Откровенно, не без цинизма, один из них писал: «Кушелевского журнала средства безграничны... Тут мне будет полная свобода, и болото велико – чертей будет много, то есть бездна денег...»

Как Григорий Александрович расплатится за свою мягкотелость и вечное желание сделать приятное супруге, того он еще и представить не мог.

* * *

Женщины разбойничьего нрава за версту чувствуют друг друга: из всех парижских знаменитостей Любовь Ивановну более всего заинтересовала Мария Калержи – дама польских кровей. Этот факт сам по себе достоин размышления. Кто, как не женщины, полон глубоко спрятанного, порой неведомого ему самому недоброжелательства друг к другу? Их видимой приязнью – не возьмемся называть это дружбой – не стоит обольщаться. Два-три неверных шага, и наступает охлаждение, хорошо, если не переходящее в откровенную вражду.
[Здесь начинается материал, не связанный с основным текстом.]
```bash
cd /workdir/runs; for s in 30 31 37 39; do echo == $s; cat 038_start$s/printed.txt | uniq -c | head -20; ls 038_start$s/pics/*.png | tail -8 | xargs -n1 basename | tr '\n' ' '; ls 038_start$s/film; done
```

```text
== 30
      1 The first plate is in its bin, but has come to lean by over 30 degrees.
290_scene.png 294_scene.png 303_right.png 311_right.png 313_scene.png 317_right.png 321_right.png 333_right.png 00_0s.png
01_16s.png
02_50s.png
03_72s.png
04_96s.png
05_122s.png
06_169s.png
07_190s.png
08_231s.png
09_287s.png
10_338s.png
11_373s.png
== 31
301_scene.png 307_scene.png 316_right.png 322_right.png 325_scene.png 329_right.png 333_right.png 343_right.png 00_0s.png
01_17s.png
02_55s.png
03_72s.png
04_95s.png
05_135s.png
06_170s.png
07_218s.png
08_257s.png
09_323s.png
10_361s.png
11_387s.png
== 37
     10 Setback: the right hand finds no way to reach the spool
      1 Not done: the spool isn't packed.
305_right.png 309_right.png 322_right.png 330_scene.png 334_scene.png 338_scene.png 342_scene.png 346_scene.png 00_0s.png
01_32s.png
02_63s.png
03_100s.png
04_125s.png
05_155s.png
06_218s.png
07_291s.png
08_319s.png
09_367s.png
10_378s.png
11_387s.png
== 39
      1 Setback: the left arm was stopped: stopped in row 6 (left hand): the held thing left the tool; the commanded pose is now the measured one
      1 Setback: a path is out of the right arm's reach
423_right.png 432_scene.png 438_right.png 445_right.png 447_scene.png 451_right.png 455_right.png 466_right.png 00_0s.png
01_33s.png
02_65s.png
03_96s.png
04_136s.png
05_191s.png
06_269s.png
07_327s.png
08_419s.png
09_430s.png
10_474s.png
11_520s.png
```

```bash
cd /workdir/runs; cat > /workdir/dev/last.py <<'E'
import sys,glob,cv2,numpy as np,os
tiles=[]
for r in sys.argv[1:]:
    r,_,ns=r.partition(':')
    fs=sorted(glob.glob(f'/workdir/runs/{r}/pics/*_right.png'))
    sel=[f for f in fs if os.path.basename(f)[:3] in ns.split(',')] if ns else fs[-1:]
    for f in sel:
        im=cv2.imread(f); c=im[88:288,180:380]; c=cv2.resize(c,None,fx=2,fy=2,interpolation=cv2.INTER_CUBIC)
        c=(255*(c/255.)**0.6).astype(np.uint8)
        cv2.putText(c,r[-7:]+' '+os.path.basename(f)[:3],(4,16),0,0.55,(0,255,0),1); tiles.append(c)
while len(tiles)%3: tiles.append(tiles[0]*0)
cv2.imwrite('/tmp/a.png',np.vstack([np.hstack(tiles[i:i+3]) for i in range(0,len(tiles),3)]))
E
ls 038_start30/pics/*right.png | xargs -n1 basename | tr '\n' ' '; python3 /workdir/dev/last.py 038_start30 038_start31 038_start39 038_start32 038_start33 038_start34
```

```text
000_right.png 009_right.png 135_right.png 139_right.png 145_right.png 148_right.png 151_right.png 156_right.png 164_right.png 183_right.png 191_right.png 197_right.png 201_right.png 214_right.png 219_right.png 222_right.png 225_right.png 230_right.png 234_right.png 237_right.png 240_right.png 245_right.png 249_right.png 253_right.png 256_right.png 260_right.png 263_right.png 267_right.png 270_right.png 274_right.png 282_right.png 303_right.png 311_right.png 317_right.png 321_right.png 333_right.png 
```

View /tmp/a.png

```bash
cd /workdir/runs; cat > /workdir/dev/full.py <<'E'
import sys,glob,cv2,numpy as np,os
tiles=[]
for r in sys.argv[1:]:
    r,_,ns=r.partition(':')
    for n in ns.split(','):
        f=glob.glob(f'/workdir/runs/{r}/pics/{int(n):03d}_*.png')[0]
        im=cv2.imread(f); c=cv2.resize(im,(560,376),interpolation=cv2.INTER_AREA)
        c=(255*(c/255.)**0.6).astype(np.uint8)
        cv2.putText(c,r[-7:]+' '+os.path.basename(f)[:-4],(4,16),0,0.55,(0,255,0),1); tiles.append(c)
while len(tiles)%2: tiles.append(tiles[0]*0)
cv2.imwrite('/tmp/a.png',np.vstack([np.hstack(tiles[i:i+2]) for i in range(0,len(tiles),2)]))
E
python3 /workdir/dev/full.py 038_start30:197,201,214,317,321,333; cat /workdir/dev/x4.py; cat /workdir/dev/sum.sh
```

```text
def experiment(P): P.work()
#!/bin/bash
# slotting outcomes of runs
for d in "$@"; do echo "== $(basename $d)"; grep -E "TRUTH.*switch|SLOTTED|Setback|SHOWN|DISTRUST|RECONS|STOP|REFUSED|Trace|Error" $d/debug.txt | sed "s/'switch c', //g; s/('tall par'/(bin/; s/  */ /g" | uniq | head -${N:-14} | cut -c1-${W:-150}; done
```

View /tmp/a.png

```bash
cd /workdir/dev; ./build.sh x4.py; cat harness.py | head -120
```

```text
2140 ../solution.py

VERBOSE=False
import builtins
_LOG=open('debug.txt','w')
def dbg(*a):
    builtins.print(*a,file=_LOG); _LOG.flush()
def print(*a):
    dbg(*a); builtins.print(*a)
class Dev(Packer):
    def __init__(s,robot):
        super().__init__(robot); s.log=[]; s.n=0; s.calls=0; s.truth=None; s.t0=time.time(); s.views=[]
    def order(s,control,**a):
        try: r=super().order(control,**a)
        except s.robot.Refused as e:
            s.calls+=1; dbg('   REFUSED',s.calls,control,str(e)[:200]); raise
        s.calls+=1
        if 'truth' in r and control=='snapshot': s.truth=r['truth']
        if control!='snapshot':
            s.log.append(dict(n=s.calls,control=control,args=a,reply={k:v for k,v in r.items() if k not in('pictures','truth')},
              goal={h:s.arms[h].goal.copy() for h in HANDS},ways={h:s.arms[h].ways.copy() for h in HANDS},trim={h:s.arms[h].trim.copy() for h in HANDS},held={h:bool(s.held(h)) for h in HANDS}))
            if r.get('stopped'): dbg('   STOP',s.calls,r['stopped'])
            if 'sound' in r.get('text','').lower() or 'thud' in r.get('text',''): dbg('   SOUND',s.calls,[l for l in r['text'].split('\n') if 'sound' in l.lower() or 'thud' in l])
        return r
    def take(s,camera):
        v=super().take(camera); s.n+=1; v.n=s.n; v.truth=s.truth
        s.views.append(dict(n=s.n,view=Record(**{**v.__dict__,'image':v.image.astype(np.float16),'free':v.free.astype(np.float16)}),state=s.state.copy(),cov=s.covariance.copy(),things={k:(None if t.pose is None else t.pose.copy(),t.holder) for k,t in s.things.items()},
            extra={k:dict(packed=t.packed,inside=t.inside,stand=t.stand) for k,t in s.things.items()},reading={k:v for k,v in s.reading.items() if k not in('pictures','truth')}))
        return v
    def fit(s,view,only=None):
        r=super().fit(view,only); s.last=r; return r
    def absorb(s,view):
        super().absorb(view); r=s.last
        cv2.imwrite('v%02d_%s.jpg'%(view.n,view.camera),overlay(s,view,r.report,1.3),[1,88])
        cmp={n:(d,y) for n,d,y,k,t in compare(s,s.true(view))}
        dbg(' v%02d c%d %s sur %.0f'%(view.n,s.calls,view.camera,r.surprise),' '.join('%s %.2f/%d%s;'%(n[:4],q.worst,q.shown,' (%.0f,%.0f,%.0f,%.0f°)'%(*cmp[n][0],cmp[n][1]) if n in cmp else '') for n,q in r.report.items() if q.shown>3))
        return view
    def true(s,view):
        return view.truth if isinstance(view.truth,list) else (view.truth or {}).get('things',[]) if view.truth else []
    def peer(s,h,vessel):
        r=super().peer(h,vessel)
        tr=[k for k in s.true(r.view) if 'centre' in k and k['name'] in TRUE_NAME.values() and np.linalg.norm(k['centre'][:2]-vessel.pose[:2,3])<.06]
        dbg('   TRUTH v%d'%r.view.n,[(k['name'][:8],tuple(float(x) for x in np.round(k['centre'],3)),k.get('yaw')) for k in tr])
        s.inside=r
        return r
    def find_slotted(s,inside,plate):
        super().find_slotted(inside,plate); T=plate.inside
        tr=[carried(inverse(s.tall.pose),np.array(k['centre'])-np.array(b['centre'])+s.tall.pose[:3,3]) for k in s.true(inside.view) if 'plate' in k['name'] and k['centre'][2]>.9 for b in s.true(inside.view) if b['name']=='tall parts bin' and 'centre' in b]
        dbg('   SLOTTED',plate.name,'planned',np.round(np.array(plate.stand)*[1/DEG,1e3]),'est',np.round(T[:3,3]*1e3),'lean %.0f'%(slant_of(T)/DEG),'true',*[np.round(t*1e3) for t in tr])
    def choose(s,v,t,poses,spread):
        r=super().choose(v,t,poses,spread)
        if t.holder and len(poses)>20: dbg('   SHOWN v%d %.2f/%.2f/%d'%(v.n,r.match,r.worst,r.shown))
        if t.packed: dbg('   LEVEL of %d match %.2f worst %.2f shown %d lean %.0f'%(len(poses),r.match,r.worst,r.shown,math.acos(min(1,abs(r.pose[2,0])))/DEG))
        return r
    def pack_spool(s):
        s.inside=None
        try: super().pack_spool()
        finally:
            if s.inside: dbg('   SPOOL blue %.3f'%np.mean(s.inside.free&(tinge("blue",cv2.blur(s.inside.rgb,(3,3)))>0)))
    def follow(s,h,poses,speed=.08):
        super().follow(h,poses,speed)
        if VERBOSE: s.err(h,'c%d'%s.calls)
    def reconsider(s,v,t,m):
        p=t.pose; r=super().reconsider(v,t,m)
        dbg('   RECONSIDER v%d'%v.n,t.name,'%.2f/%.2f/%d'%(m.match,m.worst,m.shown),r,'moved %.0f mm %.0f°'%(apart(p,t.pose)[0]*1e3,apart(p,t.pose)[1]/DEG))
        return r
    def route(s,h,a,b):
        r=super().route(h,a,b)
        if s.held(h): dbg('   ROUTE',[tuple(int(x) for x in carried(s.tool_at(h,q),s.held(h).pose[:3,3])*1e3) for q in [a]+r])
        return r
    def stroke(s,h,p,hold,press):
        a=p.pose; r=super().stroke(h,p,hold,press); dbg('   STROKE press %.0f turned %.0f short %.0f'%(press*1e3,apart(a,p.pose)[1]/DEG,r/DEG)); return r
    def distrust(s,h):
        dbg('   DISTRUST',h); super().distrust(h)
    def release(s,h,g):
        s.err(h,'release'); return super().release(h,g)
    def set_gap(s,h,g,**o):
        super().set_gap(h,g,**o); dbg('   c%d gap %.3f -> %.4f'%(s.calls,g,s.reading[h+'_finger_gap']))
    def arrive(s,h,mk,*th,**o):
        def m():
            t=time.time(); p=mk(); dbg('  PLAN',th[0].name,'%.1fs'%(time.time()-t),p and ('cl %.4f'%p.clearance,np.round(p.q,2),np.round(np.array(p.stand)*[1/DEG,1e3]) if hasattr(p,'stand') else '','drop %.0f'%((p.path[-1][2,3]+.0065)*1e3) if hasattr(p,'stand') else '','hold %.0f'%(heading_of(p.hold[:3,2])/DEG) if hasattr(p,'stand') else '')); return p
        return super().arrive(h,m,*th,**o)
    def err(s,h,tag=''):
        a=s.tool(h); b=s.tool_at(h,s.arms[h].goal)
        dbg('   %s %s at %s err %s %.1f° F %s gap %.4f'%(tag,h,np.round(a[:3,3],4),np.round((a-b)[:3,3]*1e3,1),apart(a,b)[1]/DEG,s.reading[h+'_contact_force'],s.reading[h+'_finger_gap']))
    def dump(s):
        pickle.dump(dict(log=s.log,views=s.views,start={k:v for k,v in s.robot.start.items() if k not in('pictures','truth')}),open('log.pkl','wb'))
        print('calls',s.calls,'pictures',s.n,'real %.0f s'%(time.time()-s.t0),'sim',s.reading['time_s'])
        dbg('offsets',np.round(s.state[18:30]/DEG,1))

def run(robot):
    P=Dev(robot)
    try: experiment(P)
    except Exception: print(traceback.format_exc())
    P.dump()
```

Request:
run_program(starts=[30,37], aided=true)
На такую метаморфозу у Любови Ивановны и ее новой парижской подруги времени не было. Дело шло к отъезду графской четы. Это объясняло быстрое сближение двух женщин и доверие, которое между ними возникло.

Мария была на семь-восемь лет старше Любови Ивановны. Впрочем, это не важно, потому что разница в возрасте вообще не играет роли в отношениях женщин: мешает несовместимость взглядов и характеров. Но если обе сходятся в том, что «брак без любви – это пожизненная каторга» и что «труднее хорошо любить, чем хорошо воевать», можно не сомневаться – этим дамам друг с другом скучно не будет.

У Марии Карловны Калержи и Любови Ивановны и помимо этого имелось много общего. Обе выросли в генеральских семьях, получили хорошее домашнее образование: языки, литература, музыка.

Очень схожими – и это, пожалуй, главное – оказались и характеры: постоянное стремление превозмочь обстоятельства, совершенно непреодолимые для других, желание устроить личную жизнь по собственному разумению.

Однако если осуществлению подобных намерений Любови Ивановне мешала нужда, то Мария такого несчастья не знала.

Понятно, что это обозначило разницу в их представлении о счастье. Мария грезила о прекрасном рыцаре. Урожденной Кроль, которую жизнь быстро лишила всех сантиментов, нужен был человек с большим карманом.